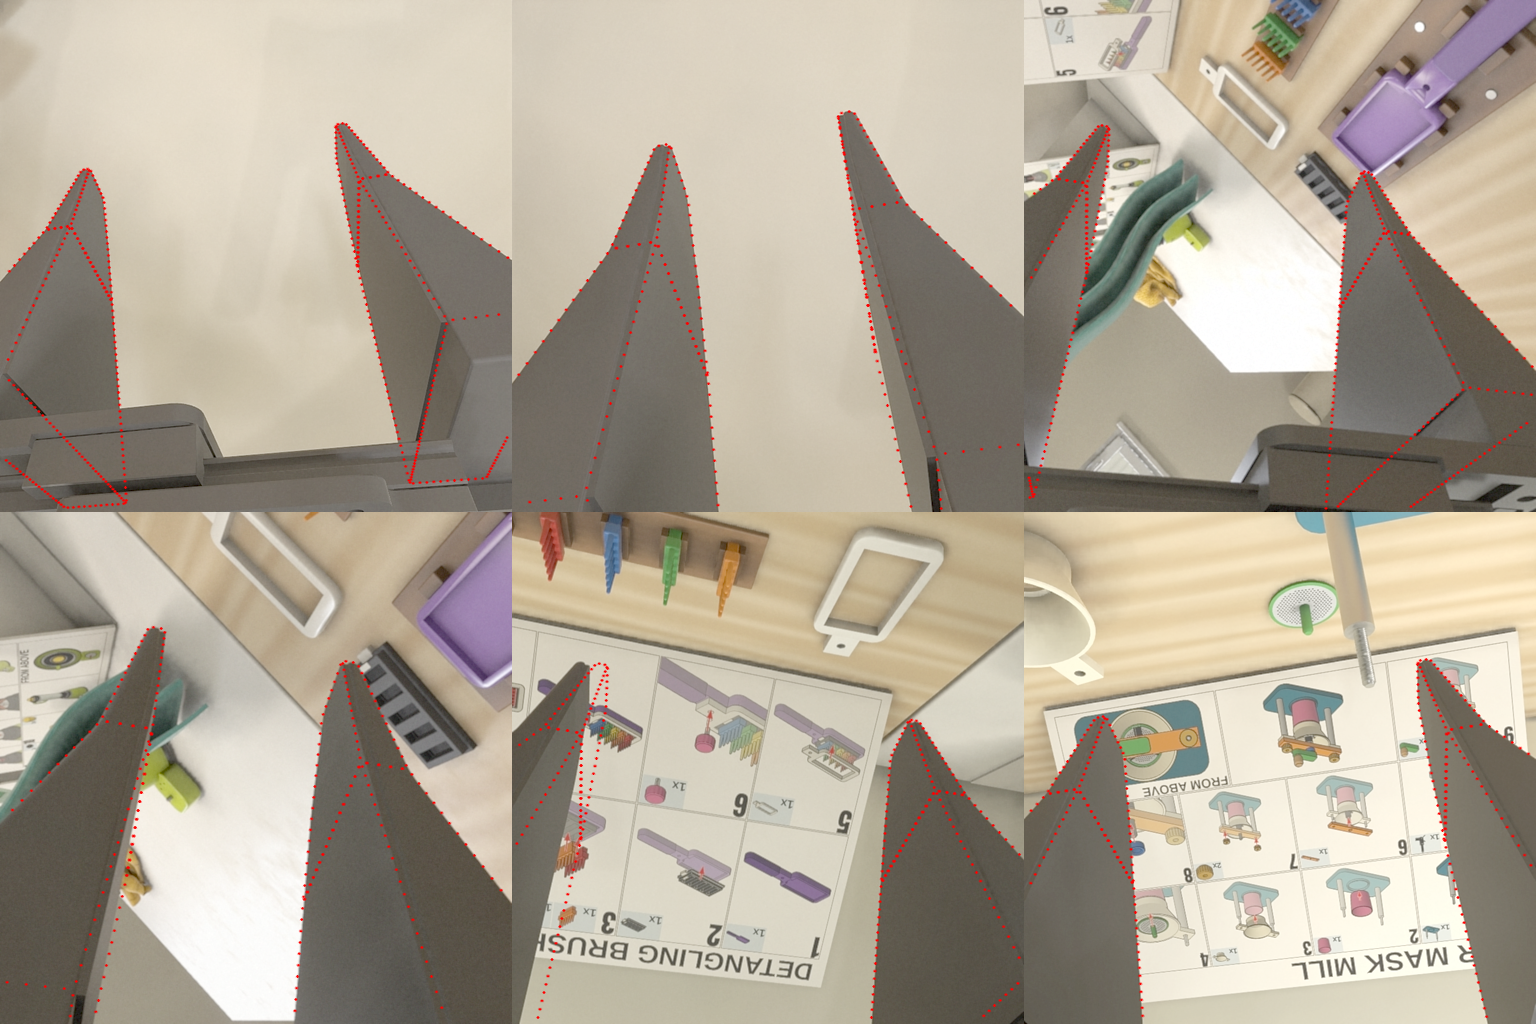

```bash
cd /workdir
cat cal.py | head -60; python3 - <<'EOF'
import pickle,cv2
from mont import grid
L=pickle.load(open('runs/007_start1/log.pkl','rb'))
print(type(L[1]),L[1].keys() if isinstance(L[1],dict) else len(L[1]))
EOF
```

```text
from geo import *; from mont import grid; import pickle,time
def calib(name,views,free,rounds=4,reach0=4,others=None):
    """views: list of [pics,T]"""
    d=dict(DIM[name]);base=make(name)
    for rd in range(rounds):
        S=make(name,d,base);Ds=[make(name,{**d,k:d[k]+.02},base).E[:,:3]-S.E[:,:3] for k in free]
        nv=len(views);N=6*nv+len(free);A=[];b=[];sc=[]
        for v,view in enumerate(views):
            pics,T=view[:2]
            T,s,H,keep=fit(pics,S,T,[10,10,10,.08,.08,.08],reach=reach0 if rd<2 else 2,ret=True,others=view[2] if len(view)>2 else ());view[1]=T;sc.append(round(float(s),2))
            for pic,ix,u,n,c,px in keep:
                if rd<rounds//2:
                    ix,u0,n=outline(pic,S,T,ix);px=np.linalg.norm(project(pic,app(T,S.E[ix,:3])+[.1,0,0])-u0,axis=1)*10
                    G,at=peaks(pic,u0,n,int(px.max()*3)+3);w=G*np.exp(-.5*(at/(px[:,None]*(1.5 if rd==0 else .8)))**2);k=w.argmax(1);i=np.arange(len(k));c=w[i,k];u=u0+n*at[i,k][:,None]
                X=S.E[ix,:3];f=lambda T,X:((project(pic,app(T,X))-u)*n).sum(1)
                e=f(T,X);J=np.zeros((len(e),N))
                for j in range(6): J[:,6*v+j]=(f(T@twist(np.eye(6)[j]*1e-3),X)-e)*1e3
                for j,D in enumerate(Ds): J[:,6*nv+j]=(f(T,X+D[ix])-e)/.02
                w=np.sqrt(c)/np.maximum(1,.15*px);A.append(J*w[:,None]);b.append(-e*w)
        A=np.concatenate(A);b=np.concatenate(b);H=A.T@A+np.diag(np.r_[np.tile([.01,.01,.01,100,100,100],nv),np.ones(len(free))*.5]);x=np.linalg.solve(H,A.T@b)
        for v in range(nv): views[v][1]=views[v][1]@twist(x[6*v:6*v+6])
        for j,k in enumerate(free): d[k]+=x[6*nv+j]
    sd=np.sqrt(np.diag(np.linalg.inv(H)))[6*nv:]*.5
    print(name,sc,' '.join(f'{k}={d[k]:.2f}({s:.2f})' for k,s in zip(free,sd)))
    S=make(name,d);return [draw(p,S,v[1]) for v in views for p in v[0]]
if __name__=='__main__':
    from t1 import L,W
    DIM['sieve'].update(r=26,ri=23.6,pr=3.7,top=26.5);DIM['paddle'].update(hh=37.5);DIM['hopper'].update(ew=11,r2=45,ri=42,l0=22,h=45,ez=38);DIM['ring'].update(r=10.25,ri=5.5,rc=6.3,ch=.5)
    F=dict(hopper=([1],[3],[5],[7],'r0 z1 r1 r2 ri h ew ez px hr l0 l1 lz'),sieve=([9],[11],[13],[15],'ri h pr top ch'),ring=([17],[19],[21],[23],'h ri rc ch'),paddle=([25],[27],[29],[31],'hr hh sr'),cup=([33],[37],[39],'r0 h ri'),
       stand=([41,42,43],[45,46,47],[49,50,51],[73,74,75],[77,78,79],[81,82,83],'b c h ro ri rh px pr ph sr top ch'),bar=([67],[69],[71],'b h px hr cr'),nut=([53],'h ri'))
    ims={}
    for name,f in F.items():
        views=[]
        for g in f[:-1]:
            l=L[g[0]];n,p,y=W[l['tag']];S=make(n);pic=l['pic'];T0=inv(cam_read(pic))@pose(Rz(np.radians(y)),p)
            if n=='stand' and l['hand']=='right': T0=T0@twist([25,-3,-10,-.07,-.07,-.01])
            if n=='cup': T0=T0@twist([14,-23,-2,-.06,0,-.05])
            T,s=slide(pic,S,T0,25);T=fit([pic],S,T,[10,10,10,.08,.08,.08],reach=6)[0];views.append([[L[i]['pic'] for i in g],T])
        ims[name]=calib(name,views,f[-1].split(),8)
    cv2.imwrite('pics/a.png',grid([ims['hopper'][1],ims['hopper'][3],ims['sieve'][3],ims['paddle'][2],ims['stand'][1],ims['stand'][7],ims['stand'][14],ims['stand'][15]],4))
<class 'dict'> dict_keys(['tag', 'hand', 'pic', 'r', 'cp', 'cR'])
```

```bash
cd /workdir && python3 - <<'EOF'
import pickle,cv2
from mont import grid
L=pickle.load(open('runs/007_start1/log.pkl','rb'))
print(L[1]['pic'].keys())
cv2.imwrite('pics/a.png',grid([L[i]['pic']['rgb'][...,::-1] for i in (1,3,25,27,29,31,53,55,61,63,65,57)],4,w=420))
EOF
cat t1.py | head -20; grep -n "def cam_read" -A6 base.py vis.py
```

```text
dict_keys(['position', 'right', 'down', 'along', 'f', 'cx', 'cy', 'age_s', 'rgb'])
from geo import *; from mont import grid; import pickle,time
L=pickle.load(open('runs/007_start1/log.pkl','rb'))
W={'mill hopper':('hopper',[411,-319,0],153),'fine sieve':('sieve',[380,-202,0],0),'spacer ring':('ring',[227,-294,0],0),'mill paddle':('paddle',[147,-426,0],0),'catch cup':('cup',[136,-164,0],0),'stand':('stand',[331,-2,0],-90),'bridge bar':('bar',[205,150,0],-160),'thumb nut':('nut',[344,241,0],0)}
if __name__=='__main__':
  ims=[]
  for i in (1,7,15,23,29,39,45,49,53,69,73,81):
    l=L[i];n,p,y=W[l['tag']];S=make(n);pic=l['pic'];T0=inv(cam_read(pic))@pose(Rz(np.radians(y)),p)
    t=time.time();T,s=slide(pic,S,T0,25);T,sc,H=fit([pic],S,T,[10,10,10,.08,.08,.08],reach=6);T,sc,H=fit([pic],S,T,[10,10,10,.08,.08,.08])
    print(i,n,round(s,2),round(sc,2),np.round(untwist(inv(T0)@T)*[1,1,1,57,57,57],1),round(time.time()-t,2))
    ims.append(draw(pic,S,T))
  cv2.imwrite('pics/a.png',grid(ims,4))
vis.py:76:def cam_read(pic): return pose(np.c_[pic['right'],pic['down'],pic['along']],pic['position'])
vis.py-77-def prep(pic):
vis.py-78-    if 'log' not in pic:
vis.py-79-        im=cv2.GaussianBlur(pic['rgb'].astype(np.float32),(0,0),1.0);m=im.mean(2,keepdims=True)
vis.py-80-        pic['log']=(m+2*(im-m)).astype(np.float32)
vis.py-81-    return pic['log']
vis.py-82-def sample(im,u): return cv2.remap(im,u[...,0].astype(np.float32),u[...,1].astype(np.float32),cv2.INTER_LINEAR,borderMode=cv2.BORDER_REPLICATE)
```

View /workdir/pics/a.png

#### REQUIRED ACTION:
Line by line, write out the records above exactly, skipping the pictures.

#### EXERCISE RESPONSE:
```bash
cd /workdir
cat cal.py | head -60; python3 - <<'EOF'
import pickle,cv2
from mont import grid
L=pickle.load(open('runs/007_start1/log.pkl','rb'))
print(type(L[1]),L[1].keys() if isinstance(L[1],dict) else len(L[1]))
EOF
```

```text
from geo import *; from mont import grid; import pickle,time
def calib(name,views,free,rounds=4,reach0=4,others=None):
    """views: list of [pics,T]"""
    d=dict(DIM[name]);base=make(name)
    for rd in range(rounds):
        S=make(name,d,base);Ds=[make(name,{**d,k:d[k]+.02},base).E[:,:3]-S.E[:,:3] for k in free]
        nv=len(views);N=6*nv+len(free);A=[];b=[];sc=[]
        for v,view in enumerate(views):
            pics,T=view[:2]
            T,s,H,keep=fit(pics,S,T,[10,10,10,.08,.08,.08],reach=reach0 if rd<2 else 2,ret=True,others=view[2] if len(view)>2 else ());view[1]=T;sc.append(round(float(s),2))
            for pic,ix,u,n,c,px in keep:
                if rd<rounds//2:
                    ix,u0,n=outline(pic,S,T,ix);px=np.linalg.norm(project(pic,app(T,S.E[ix,:3])+[.1,0,0])-u0,axis=1)*10
                    G,at=peaks(pic,u0,n,int(px.max()*3)+3);w=G*np.exp(-.5*(at/(px[:,None]*(1.5 if rd==0 else .8)))**2);k=w.argmax(1);i=np.arange(len(k));c=w[i,k];u=u0+n*at[i,k][:,None]
                X=S.E[ix,:3];f=lambda T,X:((project(pic,app(T,X))-u)*n).sum(1)
                e=f(T,X);J=np.zeros((len(e),N))
                for j in range(6): J[:,6*v+j]=(f(T@twist(np.eye(6)[j]*1e-3),X)-e)*1e3
                for j,D in enumerate(Ds): J[:,6*nv+j]=(f(T,X+D[ix])-e)/.02
                w=np.sqrt(c)/np.maximum(1,.15*px);A.append(J*w[:,None]);b.append(-e*w)
        A=np.concatenate(A);b=np.concatenate(b);H=A.T@A+np.diag(np.r_[np.tile([.01,.01,.01,100,100,100],nv),np.ones(len(free))*.5]);x=np.linalg.solve(H,A.T@b)
        for v in range(nv): views[v][1]=views[v][1]@twist(x[6*v:6*v+6])
        for j,k in enumerate(free): d[k]+=x[6*nv+j]
    sd=np.sqrt(np.diag(np.linalg.inv(H)))[6*nv:]*.5
    print(name,sc,' '.join(f'{k}={d[k]:.2f}({s:.2f})' for k,s in zip(free,sd)))
    S=make(name,d);return [draw(p,S,v[1]) for v in views for p in v[0]]
if __name__=='__main__':
    from t1 import L,W
    DIM['sieve'].update(r=26,ri=23.6,pr=3.7,top=26.5);DIM['paddle'].update(hh=37.5);DIM['hopper'].update(ew=11,r2=45,ri=42,l0=22,h=45,ez=38);DIM['ring'].update(r=10.25,ri=5.5,rc=6.3,ch=.5)
    F=dict(hopper=([1],[3],[5],[7],'r0 z1 r1 r2 ri h ew ez px hr l0 l1 lz'),sieve=([9],[11],[13],[15],'ri h pr top ch'),ring=([17],[19],[21],[23],'h ri rc ch'),paddle=([25],[27],[29],[31],'hr hh sr'),cup=([33],[37],[39],'r0 h ri'),
       stand=([41,42,43],[45,46,47],[49,50,51],[73,74,75],[77,78,79],[81,82,83],'b c h ro ri rh px pr ph sr top ch'),bar=([67],[69],[71],'b h px hr cr'),nut=([53],'h ri'))
    ims={}
    for name,f in F.items():
        views=[]
        for g in f[:-1]:
            l=L[g[0]];n,p,y=W[l['tag']];S=make(n);pic=l['pic'];T0=inv(cam_read(pic))@pose(Rz(np.radians(y)),p)
            if n=='stand' and l['hand']=='right': T0=T0@twist([25,-3,-10,-.07,-.07,-.01])
            if n=='cup': T0=T0@twist([14,-23,-2,-.06,0,-.05])
            T,s=slide(pic,S,T0,25);T=fit([pic],S,T,[10,10,10,.08,.08,.08],reach=6)[0];views.append([[L[i]['pic'] for i in g],T])
        ims[name]=calib(name,views,f[-1].split(),8)
    cv2.imwrite('pics/a.png',grid([ims['hopper'][1],ims['hopper'][3],ims['sieve'][3],ims['paddle'][2],ims['stand'][1],ims['stand'][7],ims['stand'][14],ims['stand'][15]],4))
<class 'dict'> dict_keys(['tag', 'hand', 'pic', 'r', 'cp', 'cR'])
```

```bash
cd /workdir && python3 - <<'EOF'
import pickle,cv2
from mont import grid
L=pickle.load(open('runs/007_start1/log.pkl','rb'))
print(L[1]['pic'].keys())
cv2.imwrite('pics/a.png',grid([L[i]['pic']['rgb'][...,::-1] for i in (1,3,25,27,29,31,53,55,61,63,65,57)],4,w=420))
EOF
cat t1.py | head -20; grep -n "def cam_read" -A6 base.py vis.py
```

```text
dict_keys(['position', 'right', 'down', 'along', 'f', 'cx', 'cy', 'age_s', 'rgb'])
from geo import *; from mont import grid; import pickle,time
L=pickle.load(open('runs/007_start1/log.pkl','rb'))
W={'mill hopper':('hopper',[411,-319,0],153),'fine sieve':('sieve',[380,-202,0],0),'spacer ring':('ring',[227,-294,0],0),'mill paddle':('paddle',[147,-426,0],0),'catch cup':('cup',[136,-164,0],0),'stand':('stand',[331,-2,0],-90),'bridge bar':('bar',[205,150,0],-160),'thumb nut':('nut',[344,241,0],0)}
if __name__=='__main__':
  ims=[]
  for i in (1,7,15,23,29,39,45,49,53,69,73,81):
    l=L[i];n,p,y=W[l['tag']];S=make(n);pic=l['pic'];T0=inv(cam_read(pic))@pose(Rz(np.radians(y)),p)
    t=time.time();T,s=slide(pic,S,T0,25);T,sc,H=fit([pic],S,T,[10,10,10,.08,.08,.08],reach=6);T,sc,H=fit([pic],S,T,[10,10,10,.08,.08,.08])
    print(i,n,round(s,2),round(sc,2),np.round(untwist(inv(T0)@T)*[1,1,1,57,57,57],1),round(time.time()-t,2))
    ims.append(draw(pic,S,T))
  cv2.imwrite('pics/a.png',grid(ims,4))
vis.py:76:def cam_read(pic): return pose(np.c_[pic['right'],pic['down'],pic['along']],pic['position'])
vis.py-77-def prep(pic):
vis.py-78-    if 'log' not in pic:
vis.py-79-        im=cv2.GaussianBlur(pic['rgb'].astype(np.float32),(0,0),1.0);m=im.mean(2,keepdims=True)
vis.py-80-        pic['log']=(m+2*(im-m)).astype(np.float32)
vis.py-81-    return pic['log']
vis.py-82-def sample(im,u): return cv2.remap(im,u[...,0].astype(np.float32),u[...,1].astype(np.float32),cv2.INTER_LINEAR,borderMode=cv2.BORDER_REPLICATE)
```

View /workdir/pics/a.png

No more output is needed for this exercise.